Considering what I normally post to this blog, seeing the following images might come as a bit of a surprise. However, I really enjoy recording interactions between people and their children (and, of course, people and their pets!). 

Unlike most photography of this nature, my preference is, by and large, documentary, that is, no posing is involved.  I believe that it's both possible to depict people at their best and their most authentic at the same time.

Of these, my favorite shows the two children, because it resembles something between Renoir and Degas. 

Moscow Nights

>>Enter nostalgic mode. <<

"Moscow Nights" is likely one of the best known Russian songs abroad. Despite being somewhat contrived, however, it possesses the right kind of sentimentality, especially when performed by our operatic badass, Dmitri Hvorostovsky:

The river is flowing, and seems still;
Everything shines silver in the moonlight;
Song is heard, and then it's silent again
On these quiet evenings.

Like this: 

Of course, technically the song is about those nights that are spent outside of Moscow. Yet, at the same time, Russia's capital was smaller when it was written in the 1950s, so the error is forgivable. 

Moscow is a magical city.  If you look up, you just might catch a glimpse of a naked witch flying over your head as she straddles a pig. At least in literature!  
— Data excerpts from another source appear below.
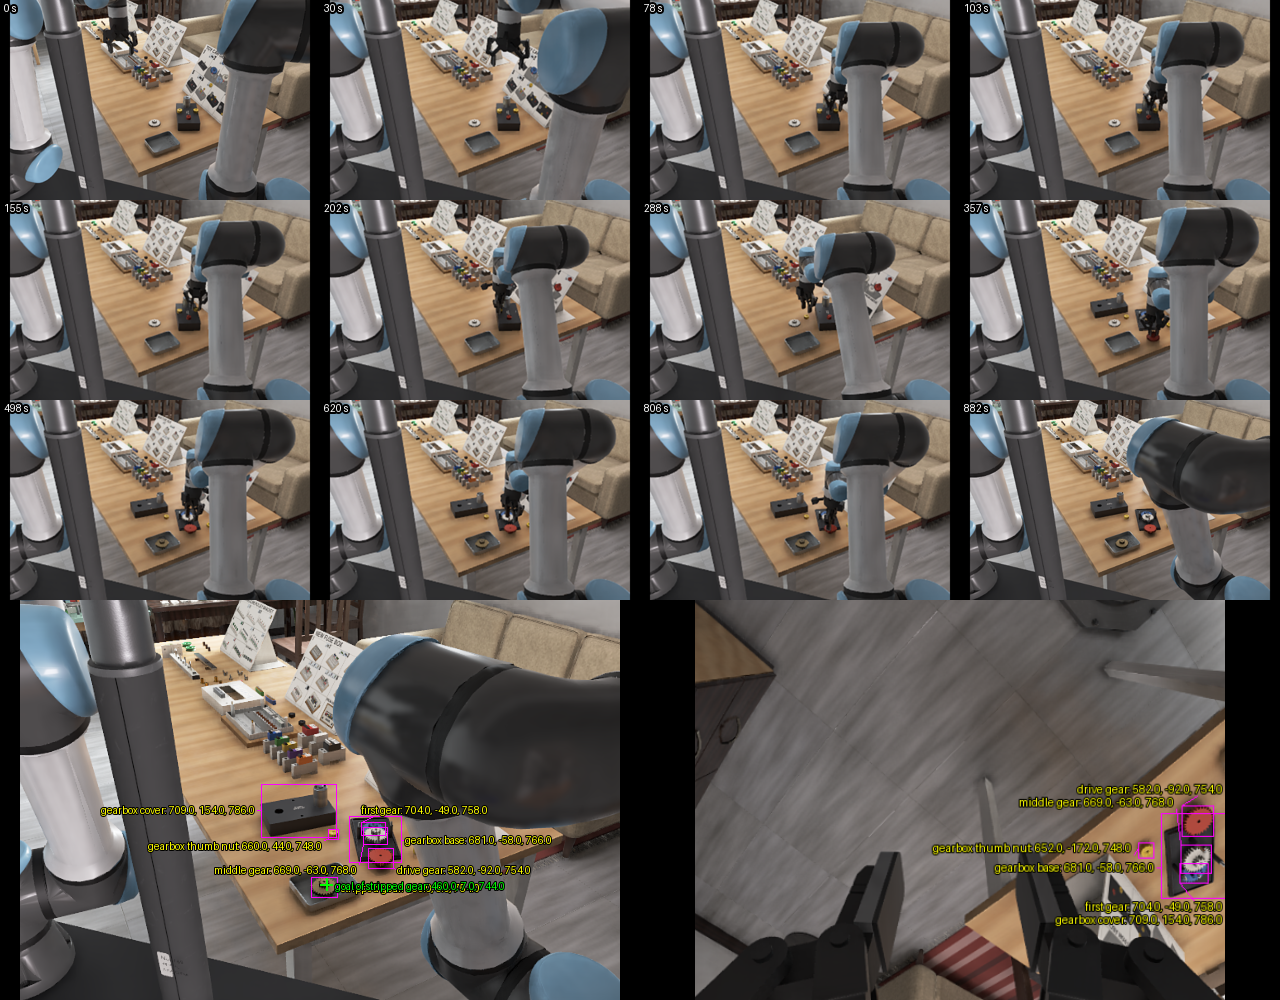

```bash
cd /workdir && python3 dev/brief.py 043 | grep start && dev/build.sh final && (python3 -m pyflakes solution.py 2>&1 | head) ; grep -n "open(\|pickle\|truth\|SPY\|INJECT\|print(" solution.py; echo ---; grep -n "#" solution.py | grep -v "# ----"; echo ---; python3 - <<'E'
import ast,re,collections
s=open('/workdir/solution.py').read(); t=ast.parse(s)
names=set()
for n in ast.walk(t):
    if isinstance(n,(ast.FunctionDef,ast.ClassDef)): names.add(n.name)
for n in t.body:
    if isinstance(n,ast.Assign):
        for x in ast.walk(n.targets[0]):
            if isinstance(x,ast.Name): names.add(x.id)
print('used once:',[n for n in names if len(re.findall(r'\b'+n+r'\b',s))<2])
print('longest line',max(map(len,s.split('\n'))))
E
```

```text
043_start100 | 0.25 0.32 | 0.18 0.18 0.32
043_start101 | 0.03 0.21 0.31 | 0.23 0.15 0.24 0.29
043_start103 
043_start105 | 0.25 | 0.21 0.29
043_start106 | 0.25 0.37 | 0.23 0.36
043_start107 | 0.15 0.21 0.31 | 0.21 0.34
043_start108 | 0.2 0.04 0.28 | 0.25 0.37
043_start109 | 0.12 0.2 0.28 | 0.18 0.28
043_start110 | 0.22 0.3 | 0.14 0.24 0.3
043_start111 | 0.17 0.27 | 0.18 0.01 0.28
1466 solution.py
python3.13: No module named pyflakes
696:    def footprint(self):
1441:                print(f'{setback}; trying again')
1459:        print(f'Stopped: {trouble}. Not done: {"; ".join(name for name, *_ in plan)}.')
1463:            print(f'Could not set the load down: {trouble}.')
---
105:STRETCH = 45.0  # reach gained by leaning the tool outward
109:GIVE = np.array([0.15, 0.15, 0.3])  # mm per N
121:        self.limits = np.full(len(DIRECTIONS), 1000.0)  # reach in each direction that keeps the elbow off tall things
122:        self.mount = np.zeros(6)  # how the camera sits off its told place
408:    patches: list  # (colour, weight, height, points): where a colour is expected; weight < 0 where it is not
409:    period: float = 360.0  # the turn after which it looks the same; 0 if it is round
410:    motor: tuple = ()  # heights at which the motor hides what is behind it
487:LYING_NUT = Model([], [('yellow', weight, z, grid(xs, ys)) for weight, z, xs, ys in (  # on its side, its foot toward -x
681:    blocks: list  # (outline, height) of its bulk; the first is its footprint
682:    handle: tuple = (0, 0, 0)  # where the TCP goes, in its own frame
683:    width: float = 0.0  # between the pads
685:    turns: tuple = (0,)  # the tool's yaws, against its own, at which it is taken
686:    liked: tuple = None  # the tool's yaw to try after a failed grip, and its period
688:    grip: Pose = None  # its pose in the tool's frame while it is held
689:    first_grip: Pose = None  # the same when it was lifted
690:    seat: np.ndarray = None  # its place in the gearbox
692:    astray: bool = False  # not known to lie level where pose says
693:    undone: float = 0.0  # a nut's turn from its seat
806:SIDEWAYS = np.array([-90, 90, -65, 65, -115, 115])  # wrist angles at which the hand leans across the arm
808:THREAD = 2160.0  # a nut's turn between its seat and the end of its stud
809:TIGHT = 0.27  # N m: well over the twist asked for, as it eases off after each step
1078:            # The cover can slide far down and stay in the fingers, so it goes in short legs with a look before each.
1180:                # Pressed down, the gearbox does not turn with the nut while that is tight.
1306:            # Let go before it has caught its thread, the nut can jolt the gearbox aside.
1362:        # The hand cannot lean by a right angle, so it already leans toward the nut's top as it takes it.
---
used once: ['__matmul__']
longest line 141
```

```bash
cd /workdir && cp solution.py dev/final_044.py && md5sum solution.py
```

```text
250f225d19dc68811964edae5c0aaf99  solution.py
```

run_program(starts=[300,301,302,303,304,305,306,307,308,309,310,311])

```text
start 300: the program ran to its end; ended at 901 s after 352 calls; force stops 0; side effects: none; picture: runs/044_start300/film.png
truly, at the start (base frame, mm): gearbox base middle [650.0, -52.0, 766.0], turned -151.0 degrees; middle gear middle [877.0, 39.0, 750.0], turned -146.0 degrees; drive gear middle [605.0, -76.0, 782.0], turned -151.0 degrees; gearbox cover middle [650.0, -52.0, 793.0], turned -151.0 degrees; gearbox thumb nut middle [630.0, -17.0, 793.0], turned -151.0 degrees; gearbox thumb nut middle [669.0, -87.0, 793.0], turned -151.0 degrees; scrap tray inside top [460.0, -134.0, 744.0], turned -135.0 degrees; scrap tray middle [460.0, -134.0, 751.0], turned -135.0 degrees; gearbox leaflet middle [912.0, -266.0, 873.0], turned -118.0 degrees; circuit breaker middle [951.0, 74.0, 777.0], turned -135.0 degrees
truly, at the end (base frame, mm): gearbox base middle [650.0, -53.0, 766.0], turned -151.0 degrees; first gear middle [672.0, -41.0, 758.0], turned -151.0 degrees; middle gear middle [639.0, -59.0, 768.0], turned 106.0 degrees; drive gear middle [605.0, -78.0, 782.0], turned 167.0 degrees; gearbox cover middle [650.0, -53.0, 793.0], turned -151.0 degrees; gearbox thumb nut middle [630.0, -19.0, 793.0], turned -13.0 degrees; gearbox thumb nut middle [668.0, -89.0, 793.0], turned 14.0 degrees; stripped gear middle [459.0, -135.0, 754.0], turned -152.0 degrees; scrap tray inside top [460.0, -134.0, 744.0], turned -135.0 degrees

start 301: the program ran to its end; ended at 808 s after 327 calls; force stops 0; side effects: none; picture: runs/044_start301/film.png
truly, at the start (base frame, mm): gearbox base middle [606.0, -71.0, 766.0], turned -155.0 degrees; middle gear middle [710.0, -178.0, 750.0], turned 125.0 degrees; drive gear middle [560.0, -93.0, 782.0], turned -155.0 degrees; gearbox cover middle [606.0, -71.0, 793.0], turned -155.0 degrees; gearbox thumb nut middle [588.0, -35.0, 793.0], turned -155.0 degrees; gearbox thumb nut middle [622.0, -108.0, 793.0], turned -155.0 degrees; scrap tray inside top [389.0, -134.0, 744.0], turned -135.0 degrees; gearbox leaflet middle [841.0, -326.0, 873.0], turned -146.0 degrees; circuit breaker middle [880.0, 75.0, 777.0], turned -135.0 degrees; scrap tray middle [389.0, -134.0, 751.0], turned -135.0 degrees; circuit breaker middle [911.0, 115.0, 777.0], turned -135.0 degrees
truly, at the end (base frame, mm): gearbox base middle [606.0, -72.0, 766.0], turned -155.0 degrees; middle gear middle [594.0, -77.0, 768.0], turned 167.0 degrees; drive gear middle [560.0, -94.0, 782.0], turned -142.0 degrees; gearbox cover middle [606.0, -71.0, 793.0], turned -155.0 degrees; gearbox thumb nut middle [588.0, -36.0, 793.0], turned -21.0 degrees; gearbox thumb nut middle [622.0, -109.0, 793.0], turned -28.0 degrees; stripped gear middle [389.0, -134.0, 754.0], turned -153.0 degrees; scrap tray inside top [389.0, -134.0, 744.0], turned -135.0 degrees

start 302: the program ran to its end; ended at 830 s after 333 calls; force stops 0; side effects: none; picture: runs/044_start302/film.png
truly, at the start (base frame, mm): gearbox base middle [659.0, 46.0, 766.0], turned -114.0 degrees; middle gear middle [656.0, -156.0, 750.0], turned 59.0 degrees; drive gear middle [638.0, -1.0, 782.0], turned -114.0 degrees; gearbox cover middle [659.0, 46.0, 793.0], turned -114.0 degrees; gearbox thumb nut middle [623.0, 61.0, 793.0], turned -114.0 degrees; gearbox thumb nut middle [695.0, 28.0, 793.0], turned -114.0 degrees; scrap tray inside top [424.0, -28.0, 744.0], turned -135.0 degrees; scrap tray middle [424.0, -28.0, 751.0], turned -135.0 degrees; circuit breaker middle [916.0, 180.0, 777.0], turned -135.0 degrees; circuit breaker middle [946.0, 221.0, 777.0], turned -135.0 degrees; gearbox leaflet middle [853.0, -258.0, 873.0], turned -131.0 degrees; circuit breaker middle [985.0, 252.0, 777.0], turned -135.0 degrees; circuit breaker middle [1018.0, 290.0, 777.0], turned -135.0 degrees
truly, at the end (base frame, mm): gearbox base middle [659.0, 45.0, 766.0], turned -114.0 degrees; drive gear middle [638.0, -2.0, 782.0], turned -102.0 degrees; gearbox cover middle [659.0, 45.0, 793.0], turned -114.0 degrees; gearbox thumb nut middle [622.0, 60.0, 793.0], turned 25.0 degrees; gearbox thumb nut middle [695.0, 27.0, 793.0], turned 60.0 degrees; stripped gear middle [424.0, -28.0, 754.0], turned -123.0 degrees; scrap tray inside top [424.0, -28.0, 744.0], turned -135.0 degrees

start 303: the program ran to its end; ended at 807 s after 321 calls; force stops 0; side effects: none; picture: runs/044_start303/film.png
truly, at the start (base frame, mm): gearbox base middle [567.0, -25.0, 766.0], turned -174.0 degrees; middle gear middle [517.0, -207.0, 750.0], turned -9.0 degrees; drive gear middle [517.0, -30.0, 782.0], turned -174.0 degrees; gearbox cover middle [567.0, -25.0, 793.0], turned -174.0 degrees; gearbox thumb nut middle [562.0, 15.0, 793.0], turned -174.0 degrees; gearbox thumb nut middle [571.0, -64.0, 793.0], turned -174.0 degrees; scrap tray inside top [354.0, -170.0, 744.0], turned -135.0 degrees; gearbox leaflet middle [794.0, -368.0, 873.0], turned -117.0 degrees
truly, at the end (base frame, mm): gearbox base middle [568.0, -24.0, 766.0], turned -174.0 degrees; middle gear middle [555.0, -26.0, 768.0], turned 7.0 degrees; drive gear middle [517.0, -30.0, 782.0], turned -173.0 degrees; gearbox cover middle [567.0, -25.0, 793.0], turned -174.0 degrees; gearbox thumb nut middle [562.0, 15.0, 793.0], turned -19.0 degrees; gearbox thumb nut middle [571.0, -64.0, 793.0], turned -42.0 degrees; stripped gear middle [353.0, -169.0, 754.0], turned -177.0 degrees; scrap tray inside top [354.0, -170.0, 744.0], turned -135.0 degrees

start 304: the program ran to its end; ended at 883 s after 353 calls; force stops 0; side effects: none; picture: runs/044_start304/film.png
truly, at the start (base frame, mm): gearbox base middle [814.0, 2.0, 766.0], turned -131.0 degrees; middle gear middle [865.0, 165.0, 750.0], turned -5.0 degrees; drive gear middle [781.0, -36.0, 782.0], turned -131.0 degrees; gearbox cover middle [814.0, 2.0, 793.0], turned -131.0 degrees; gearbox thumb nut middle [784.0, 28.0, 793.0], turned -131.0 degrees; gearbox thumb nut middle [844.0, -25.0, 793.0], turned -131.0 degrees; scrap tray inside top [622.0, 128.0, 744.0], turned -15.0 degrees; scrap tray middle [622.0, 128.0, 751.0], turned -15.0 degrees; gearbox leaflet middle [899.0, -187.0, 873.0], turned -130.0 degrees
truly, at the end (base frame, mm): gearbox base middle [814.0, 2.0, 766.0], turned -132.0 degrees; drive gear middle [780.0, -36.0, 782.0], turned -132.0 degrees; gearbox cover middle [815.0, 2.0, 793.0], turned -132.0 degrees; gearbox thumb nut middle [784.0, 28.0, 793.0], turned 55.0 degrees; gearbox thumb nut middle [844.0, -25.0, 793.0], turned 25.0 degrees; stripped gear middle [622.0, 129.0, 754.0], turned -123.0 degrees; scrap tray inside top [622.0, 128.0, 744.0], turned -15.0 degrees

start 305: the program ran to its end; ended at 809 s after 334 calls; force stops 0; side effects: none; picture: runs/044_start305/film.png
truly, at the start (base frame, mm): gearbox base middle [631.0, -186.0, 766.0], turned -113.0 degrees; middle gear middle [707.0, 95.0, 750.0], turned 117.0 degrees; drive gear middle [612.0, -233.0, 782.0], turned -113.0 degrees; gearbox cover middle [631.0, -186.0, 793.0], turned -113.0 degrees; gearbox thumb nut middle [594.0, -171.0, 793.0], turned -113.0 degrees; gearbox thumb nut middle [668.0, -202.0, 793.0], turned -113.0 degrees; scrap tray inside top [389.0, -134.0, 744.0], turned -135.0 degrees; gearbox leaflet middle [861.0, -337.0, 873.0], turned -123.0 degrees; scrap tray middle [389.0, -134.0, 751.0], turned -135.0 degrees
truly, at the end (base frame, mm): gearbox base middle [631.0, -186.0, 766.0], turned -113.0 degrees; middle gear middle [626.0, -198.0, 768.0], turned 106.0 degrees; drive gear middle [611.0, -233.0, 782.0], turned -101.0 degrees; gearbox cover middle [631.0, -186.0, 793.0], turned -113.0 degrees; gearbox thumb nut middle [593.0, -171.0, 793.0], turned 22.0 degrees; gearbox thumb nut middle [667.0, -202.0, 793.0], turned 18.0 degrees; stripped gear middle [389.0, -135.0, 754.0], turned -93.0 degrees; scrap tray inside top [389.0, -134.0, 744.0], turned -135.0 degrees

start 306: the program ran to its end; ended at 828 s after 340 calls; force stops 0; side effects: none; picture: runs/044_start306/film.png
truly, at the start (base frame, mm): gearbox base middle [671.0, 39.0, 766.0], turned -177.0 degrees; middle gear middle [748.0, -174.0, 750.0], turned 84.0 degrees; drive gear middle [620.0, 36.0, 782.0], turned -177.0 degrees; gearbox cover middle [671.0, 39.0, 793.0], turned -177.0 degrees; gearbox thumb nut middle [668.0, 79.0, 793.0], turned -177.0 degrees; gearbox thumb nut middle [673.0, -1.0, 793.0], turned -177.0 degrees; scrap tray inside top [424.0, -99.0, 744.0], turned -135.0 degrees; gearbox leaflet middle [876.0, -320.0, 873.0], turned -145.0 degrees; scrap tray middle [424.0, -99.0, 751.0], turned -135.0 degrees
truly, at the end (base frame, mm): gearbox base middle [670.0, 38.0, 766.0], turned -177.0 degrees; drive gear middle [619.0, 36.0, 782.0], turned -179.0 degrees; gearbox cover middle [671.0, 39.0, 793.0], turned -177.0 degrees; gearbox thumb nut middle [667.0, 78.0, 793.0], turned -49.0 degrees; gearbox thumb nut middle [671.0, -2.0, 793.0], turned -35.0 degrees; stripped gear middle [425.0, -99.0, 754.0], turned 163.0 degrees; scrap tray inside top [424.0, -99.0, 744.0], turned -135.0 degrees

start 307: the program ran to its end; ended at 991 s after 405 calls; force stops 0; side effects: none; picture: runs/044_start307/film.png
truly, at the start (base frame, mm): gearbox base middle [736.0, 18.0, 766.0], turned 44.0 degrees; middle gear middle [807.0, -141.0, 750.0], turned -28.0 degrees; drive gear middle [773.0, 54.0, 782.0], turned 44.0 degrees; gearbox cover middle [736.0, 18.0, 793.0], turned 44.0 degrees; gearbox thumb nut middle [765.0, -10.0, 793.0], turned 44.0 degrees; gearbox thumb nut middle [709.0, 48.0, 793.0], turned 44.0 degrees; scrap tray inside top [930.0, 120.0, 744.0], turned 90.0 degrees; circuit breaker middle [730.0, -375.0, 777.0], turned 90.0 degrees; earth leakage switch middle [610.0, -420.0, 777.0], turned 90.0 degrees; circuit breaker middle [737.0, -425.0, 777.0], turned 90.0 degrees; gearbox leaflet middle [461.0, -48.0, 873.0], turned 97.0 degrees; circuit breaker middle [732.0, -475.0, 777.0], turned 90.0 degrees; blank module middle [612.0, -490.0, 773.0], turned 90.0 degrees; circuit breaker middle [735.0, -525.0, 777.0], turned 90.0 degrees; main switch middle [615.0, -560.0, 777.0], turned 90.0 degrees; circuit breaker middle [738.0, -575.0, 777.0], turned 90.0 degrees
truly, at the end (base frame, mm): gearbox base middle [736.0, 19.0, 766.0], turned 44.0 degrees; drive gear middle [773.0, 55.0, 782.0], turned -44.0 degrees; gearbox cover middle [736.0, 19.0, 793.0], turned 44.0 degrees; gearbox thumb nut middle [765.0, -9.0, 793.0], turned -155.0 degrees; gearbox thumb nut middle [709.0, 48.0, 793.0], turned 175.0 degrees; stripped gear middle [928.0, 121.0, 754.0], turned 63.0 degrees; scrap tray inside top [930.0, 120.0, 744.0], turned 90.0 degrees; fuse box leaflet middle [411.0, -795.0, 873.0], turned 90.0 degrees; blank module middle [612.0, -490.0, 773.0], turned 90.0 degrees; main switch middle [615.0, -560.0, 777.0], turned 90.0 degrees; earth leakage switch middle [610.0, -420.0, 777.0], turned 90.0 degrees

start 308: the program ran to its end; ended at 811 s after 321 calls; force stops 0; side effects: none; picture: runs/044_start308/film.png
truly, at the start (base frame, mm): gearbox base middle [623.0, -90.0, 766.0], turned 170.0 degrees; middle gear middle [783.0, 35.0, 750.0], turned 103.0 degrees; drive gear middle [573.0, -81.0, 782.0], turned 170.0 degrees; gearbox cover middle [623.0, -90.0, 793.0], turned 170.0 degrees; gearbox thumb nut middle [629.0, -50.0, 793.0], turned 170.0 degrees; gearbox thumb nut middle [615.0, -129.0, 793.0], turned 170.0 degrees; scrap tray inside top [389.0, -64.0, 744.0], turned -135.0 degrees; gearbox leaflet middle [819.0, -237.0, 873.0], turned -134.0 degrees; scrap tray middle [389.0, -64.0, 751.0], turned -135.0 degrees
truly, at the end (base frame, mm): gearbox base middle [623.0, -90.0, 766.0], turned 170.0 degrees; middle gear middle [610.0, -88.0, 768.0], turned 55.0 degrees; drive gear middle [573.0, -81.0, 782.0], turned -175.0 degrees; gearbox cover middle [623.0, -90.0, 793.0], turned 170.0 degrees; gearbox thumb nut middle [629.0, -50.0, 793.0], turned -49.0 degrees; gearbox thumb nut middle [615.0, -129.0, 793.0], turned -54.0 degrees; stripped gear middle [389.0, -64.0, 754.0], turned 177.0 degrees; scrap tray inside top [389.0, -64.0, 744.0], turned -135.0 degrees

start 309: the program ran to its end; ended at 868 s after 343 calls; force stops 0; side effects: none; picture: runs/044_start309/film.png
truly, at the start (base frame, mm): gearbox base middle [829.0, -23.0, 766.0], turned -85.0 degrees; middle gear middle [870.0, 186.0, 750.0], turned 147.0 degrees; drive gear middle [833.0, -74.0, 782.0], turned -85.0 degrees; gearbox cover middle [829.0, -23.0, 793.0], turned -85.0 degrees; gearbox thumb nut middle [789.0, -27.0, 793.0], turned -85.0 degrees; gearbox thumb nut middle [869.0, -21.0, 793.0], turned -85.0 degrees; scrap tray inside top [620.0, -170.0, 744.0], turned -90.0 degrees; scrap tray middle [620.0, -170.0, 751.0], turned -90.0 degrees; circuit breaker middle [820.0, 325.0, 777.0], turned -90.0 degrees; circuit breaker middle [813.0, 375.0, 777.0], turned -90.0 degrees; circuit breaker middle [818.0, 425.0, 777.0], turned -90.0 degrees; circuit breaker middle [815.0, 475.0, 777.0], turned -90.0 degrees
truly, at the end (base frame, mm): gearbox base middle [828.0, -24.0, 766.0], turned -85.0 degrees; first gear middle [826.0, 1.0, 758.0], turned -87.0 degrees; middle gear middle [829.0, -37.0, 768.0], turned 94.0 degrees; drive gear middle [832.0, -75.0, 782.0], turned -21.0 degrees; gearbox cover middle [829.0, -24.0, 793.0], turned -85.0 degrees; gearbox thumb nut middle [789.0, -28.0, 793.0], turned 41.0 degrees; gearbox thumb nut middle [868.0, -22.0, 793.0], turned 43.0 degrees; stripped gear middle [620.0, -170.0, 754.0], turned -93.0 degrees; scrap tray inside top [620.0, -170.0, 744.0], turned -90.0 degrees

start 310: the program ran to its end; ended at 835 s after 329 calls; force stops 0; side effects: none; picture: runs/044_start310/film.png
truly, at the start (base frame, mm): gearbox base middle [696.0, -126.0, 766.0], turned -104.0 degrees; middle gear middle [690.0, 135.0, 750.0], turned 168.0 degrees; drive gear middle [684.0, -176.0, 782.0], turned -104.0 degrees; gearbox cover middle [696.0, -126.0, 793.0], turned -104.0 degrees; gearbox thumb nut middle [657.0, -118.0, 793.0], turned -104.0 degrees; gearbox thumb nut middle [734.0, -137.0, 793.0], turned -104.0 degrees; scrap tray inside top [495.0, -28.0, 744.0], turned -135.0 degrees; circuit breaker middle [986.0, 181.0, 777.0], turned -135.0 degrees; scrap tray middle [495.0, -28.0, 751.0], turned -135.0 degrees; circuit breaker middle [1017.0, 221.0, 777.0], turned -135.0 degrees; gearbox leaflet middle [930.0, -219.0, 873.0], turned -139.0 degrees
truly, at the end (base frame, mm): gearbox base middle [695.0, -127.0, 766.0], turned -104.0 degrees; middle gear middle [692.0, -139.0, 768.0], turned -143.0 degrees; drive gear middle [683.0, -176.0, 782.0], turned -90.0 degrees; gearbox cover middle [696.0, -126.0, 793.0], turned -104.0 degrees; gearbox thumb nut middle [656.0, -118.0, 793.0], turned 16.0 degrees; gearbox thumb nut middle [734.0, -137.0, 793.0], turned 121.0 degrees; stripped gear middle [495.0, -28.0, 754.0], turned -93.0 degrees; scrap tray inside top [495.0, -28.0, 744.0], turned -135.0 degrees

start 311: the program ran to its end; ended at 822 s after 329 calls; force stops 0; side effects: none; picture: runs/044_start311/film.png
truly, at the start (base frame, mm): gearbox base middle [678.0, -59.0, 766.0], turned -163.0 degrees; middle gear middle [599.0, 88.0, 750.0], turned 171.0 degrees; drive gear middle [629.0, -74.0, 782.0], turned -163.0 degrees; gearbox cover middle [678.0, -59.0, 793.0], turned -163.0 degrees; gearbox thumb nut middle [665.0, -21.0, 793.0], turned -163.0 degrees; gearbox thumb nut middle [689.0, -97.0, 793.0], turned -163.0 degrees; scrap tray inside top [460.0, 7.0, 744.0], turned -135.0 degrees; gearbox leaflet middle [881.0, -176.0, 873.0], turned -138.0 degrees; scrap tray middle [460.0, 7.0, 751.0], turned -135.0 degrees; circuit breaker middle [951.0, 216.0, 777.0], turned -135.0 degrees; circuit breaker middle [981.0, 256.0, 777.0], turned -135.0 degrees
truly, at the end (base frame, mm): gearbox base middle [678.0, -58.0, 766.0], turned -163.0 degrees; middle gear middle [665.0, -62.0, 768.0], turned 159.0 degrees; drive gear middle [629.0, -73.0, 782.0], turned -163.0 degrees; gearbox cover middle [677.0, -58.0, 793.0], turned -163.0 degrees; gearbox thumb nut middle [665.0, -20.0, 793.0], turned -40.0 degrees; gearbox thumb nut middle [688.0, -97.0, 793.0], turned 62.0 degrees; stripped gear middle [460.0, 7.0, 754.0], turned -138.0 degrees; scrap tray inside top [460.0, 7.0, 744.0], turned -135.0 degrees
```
But it can also be serene. After all, it rightfully is the Third Rome. 

These are my recent Moscow nights:

A bit too central, but at least I lived them.

Birdman

Is it possible to shoot 10 GB of photos and pick a single favorite? 

Yes. 

This is it: 

He really stood out, this Birdman, in Moscow's Vorontsovsky Park, filled with joyous children and their parents' fashionably overdressed lapdogs.

Some would say that he was an urban St. Francis, but a more careful inspection reveals the piercing alienation of a contemporary metropolis embedded in the grooves on his face.

A Fateful Place for a Meeting

- Do you know whom you are speaking with - Woland asked the newcomer - and whom you're currently visiting?
- I know - replied the Master - my neighbor in the mental asylum was this boy, Ivan the Homeless. He told me about you.
- Of course - Woland responded - I had the pleasure of meeting this young man at the Patriarch's Ponds. He almost drove me insane, proving to me that I do not exist! But you do believe that I am real?
 - I am forced to believe - said the newcomer - but, of course, it would be much safer to consider you a fruit of my hallucinations. I apologize - realizing what he had just said - added the Master.